We developed a rapid chromatographic method which separates IVT reaction components, and can be used to monitor NTP consumption and mRNA production. With this method we can optimize IVT reaction, maximize mRNA yield while minimizing the formation of process impurities and the cost of the reaction. Our methodology was pioneering in the field of mRNA, showing how coupling analytical data of IVT reaction can lead to higher yields and lower costs.
The field is now exploring other inline process analytical tools, such as Raman spectroscopy, but chromatography still retains a pivotal place due to its resolving power and high speed. We showed how to capture high throughput analytical tools with design of experiment software to make a comprehensive optimization of IVT reaction. This led to highest every reported yield of IVT reaction of 25 grams per liter.
Our method allows to monitor both mRNA and NTP concentrations simultaneously with short readout times, therefore is suitable for near realtime IVT monitoring. The mRNA field is now moving towards continuing manufacturing of mRNA, and we are of course developing next generation tools to support this transition. To begin, thaw and preheat all the reagents, except enzymes, at 37 degrees Celsius for 15 minutes in a thermo block set at 300 revolutions per minute.
Mark each tube with a designated in vitro transcription or IVT number and time point. While the reagents are thawing, pipette two microliters of 100 millimolar EDTA into 0.5 milliliter sterile tubes. Now remove the enzymes from the freezer and store them temporarily in a cooler.
Prepare 50 to 100 microliters of the reaction mix with appropriate volumes of IVT reagents. Add T7 RNA polymerase as the last reagent when all IVT reagents are mixed. Immediately remove two microliters of the IVT mixture and pipette it into previously prepared 0.5 milliliter tubes containing two microliters EDTA.

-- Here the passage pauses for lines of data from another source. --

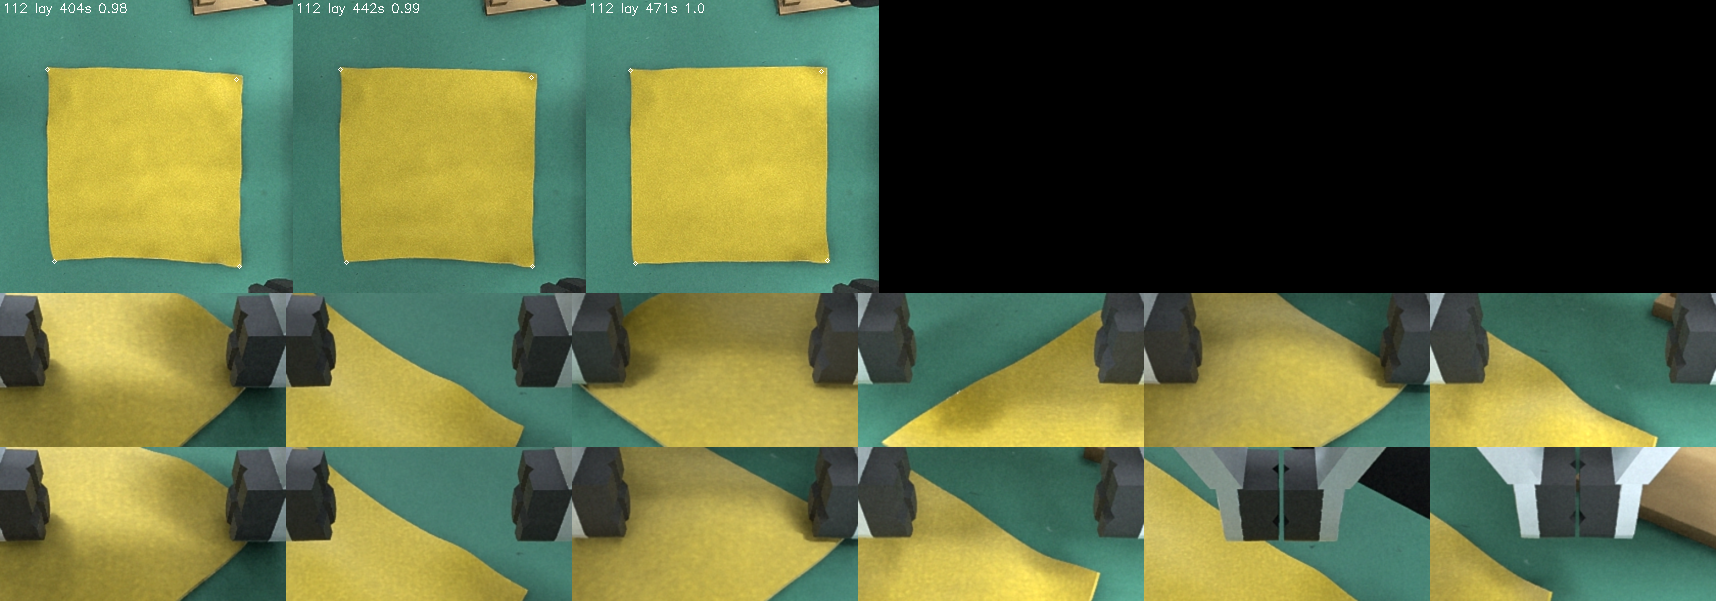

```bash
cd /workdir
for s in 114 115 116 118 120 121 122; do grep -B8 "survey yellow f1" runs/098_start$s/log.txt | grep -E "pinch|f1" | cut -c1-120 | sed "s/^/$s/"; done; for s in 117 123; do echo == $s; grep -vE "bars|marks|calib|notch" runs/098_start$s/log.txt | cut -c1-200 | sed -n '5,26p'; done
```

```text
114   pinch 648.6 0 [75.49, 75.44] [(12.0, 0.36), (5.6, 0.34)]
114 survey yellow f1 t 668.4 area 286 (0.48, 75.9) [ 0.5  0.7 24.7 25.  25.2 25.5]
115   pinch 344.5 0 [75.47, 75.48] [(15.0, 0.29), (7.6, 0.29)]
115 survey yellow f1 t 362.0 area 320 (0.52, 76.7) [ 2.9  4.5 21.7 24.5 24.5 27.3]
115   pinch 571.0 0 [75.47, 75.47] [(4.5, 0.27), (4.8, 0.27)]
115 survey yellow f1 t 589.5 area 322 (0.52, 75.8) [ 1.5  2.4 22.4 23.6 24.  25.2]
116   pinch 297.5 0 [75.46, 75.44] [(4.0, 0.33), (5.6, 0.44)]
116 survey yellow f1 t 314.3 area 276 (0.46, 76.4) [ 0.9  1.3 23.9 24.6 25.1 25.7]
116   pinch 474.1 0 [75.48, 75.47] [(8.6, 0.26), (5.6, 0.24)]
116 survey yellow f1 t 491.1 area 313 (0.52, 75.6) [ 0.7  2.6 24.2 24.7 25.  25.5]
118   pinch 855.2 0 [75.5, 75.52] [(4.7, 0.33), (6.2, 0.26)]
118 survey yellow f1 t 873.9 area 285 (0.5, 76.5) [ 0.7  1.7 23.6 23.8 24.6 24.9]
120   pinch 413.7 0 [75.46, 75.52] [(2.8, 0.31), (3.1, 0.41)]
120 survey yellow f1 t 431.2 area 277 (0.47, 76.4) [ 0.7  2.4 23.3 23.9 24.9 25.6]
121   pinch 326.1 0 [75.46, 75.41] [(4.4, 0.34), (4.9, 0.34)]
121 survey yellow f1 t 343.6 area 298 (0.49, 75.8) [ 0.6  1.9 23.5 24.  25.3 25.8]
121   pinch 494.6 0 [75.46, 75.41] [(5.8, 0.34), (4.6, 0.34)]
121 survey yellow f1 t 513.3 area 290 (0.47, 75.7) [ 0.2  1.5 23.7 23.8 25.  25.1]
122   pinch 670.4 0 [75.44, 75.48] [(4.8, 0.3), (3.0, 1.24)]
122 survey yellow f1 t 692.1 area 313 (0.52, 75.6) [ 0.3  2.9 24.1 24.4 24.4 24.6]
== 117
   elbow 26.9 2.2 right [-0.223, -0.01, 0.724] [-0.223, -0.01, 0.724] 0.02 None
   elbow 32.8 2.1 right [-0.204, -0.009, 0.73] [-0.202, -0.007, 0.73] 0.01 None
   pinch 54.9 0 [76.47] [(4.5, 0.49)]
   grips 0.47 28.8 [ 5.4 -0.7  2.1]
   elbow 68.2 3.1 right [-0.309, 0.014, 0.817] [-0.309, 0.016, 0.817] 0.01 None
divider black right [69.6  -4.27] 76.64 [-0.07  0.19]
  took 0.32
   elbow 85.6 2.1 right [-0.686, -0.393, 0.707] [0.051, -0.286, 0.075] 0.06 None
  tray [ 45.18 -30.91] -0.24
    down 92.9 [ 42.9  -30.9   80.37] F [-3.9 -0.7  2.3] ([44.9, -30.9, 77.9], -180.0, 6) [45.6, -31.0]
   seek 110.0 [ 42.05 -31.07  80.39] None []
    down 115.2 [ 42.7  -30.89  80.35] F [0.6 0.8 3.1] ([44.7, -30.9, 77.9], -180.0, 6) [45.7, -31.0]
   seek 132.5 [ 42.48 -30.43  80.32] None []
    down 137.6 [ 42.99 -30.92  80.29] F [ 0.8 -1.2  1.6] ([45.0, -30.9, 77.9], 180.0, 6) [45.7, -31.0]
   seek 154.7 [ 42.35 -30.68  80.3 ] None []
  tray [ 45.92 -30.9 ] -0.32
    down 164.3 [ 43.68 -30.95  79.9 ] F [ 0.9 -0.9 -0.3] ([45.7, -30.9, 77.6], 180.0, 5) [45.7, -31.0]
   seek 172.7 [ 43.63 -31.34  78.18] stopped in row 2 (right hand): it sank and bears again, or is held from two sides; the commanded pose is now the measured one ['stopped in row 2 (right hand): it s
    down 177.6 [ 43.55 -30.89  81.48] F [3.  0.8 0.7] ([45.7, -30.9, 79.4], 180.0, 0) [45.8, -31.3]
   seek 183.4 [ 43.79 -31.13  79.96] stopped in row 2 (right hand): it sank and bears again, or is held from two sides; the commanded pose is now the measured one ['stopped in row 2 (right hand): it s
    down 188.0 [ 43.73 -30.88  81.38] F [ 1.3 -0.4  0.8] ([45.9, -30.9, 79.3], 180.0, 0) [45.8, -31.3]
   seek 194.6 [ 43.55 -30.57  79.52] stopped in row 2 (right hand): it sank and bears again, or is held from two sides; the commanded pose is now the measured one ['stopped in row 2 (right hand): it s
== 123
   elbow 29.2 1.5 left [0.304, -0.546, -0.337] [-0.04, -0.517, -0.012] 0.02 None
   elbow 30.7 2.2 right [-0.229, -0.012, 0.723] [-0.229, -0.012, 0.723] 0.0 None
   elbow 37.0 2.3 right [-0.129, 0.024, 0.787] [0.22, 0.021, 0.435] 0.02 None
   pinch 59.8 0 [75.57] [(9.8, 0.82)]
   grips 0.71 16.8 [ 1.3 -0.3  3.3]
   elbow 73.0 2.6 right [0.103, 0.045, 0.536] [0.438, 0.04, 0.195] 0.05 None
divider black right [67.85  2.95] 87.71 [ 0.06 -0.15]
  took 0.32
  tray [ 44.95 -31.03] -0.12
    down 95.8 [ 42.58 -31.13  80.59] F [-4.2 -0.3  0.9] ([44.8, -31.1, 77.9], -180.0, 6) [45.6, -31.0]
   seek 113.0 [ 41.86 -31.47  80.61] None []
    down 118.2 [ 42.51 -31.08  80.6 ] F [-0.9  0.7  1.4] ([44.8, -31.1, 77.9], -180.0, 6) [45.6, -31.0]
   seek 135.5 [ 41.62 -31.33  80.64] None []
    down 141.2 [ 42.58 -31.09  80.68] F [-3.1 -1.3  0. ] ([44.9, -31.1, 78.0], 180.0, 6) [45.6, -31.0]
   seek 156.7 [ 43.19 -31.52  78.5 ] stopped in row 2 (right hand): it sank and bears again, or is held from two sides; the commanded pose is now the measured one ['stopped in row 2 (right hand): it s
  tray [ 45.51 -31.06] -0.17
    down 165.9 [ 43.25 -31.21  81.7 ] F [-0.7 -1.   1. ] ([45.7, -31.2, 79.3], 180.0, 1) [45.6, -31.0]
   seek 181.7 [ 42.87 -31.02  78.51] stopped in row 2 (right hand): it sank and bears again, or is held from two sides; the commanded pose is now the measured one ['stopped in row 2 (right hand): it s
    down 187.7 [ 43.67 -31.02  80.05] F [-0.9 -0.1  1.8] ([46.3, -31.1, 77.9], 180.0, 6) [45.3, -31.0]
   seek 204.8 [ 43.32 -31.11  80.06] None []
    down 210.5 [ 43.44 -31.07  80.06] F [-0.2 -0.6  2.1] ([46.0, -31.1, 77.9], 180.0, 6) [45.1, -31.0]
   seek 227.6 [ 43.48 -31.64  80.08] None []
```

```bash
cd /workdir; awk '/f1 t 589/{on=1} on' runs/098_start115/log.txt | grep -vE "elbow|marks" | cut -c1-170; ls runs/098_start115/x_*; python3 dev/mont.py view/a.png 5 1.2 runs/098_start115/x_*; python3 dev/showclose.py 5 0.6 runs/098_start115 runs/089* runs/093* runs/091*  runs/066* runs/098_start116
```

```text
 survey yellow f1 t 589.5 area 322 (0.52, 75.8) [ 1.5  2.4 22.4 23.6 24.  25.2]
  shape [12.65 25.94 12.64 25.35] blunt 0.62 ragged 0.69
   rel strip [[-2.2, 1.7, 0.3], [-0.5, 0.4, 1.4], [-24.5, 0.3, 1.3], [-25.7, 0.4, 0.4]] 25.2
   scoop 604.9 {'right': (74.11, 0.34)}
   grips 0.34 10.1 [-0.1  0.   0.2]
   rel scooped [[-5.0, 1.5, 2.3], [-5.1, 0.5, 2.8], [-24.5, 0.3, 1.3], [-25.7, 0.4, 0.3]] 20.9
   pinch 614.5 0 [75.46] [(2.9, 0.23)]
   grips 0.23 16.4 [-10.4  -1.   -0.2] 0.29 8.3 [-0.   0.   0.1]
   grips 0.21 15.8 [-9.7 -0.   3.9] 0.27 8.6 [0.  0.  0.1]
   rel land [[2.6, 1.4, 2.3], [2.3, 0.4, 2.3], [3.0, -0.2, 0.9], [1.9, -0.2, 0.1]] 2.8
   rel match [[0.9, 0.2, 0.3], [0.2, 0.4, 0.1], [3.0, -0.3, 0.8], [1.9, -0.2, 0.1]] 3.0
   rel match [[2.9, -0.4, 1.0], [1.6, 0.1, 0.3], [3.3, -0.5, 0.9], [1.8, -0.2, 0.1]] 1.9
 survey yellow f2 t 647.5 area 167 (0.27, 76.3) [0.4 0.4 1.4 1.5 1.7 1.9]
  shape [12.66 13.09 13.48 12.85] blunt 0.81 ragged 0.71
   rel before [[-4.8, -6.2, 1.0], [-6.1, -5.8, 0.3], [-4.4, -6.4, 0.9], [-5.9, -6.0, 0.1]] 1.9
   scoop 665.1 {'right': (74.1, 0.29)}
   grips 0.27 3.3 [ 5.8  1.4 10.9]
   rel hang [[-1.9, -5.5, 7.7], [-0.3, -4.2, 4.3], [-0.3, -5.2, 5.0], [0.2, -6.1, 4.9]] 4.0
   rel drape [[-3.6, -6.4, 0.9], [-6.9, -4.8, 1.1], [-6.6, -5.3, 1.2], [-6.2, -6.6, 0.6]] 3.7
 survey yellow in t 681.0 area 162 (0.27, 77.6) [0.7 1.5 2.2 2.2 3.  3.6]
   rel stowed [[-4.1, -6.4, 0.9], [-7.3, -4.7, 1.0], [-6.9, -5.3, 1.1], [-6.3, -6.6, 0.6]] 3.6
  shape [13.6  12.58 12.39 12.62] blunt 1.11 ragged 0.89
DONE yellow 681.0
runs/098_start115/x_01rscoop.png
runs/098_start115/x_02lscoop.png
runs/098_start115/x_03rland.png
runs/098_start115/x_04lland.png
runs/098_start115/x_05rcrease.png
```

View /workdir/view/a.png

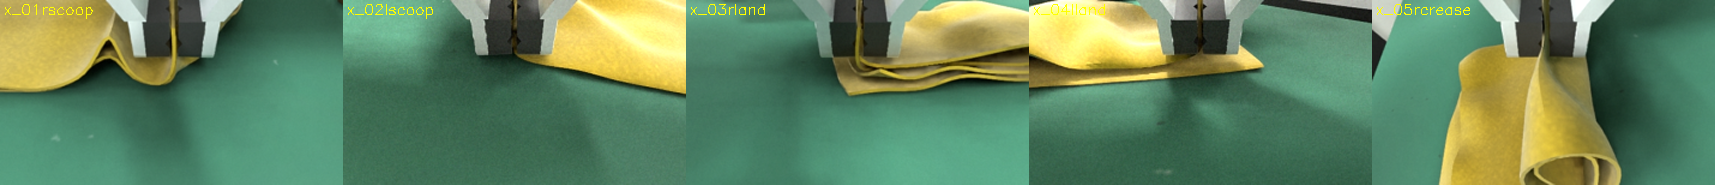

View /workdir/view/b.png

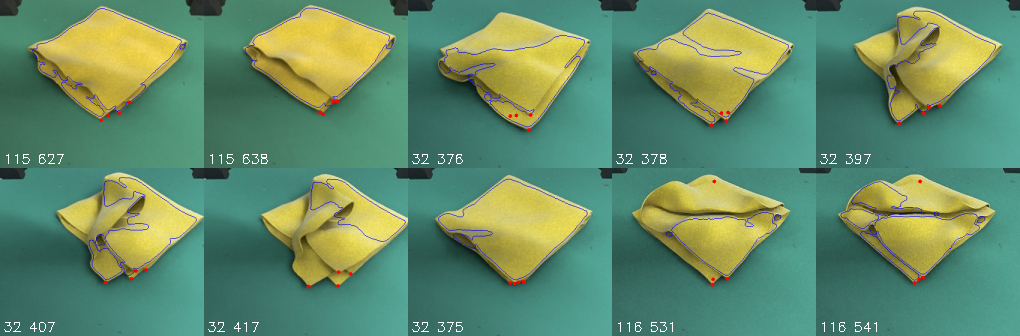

Place the reaction tubes containing IVT mixtures in the thermo block and incubate them at 37 degrees Celsius. At each desired time point, remove two microliters of the IVT sample from the reaction mixture and pipette into tubes containing EDTA. After chromatographic analysis confirms the complete depletion of NTPs, quench bulk IVT reactions with EDTA to a final concentration of 50 millimolar.
For Fed-Batch IVT reaction, mix stocks of each NTP and magnesium chloride. After setting up the reaction, when the NTP concentration drops below 10%add an appropriate volume of the feed to the bulk IVT reaction. Once the desired mRNA production is achieved, inactivate the entire reaction with EDTA to a final concentration of 50 millimolar.
For column conditioning, equilibrate a 0.1 milliliter analytical column at room temperature for 12 hours prior to analysis. Attach the column to the chromatographic system, following the direction indicated on the column housing. Then flush the column with 50 column volumes of double distilled water followed by 50 column volumes of MPA at a flow rate of one milliliter per minute.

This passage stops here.